I had the unique opportunity to attend a results dissemination event at IDI (Infectious Disease Institute), the research institute within Makerere University at Mulago Hospital that the study team was based out of. Patients who were enrolled in the studies were invited back to Mulago to celebrate the findings of these studies and for the study team to thank the patients for their participation. The theme of the event was consent and thanks; without the patients’ consent to be enrolled in the studies, the study team would not have been able to produce work and research that may change and save lives in the future. It was a very touching event, and many patients and their families remembered the study team members. It was a celebration of life and shared hope. It was also a beautiful reminder of why we do what we do, and why the “how we do what we do”, is important as well.
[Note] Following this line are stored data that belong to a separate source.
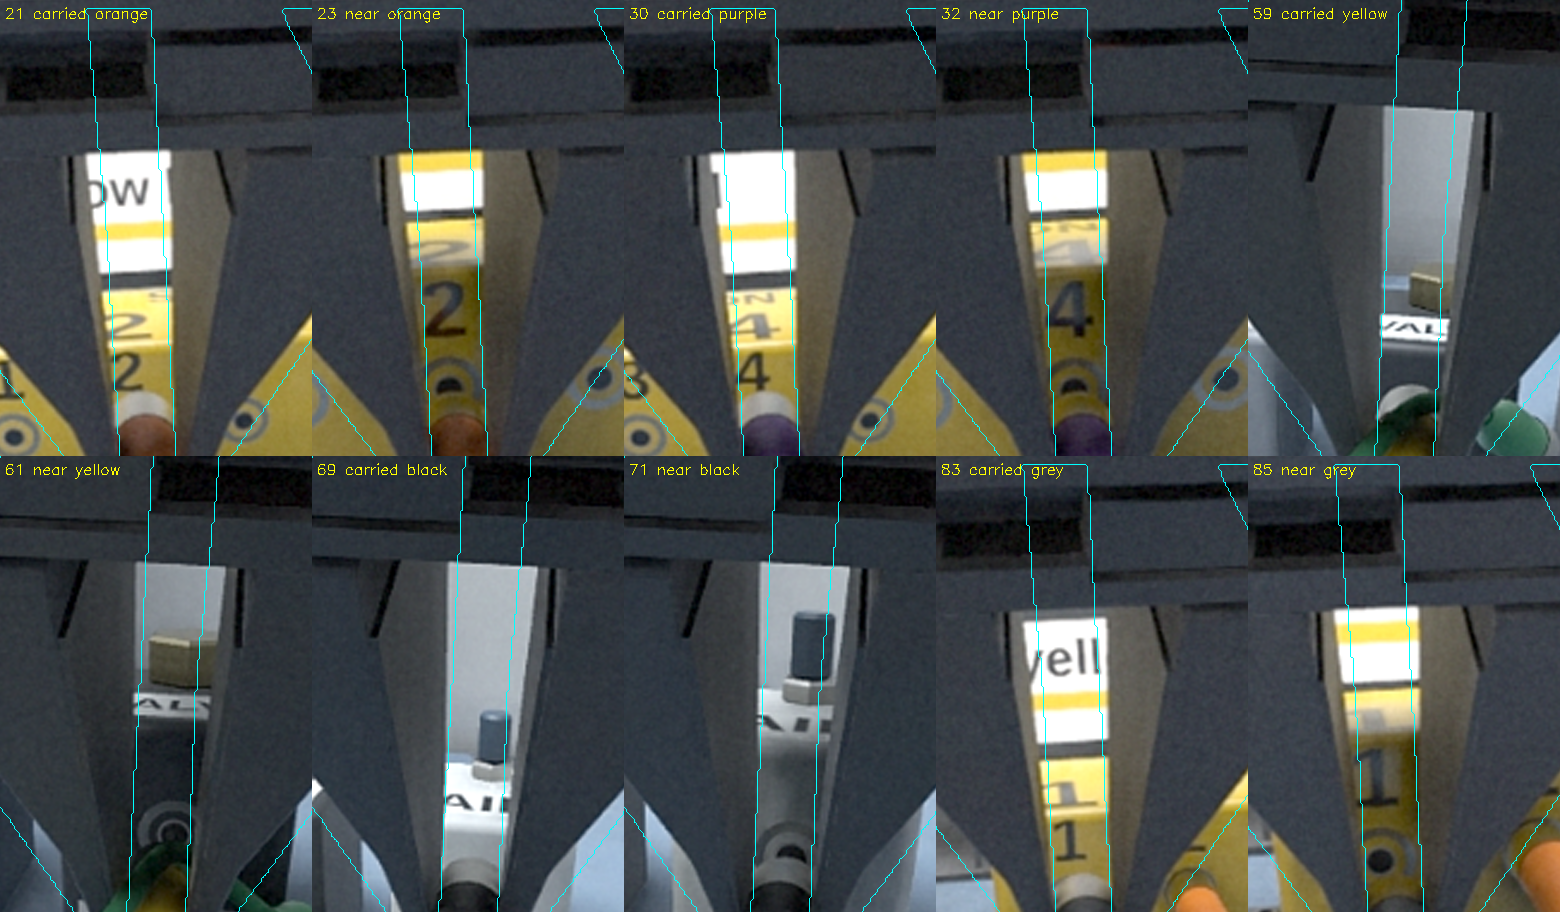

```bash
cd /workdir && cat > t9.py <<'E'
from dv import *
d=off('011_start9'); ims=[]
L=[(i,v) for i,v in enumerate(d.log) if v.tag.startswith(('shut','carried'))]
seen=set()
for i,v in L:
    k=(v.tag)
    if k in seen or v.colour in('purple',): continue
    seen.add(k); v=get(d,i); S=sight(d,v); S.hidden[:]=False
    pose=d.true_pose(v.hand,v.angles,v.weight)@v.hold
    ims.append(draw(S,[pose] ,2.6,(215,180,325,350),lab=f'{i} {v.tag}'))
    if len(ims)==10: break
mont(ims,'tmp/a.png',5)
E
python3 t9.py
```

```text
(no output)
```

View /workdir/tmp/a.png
On my drive to the airport in Entebbe, the sunset perfectly silhouetted the hills of Kampala. The fiery orange and pink streaks of light just felt magical, a perfect African sunset. The lights from the traffic raced across the windshield. I looked out as the night life was just starting to awaken. Vendors were setting up their stalls for the night markets. People were already starting to line the streets, crossing the ditches, sprinting across the roads. The boda-bodas were everywhere, filling every crevice of space between the cars and pedestrians. It was a regular night in Kampala, one without meaning or significance to anyone but myself. The constant activity, the never-sleeping energy of this place was the same. But it was I who was changed, who felt different as I turned my gaze from the skyline of hills for the last time.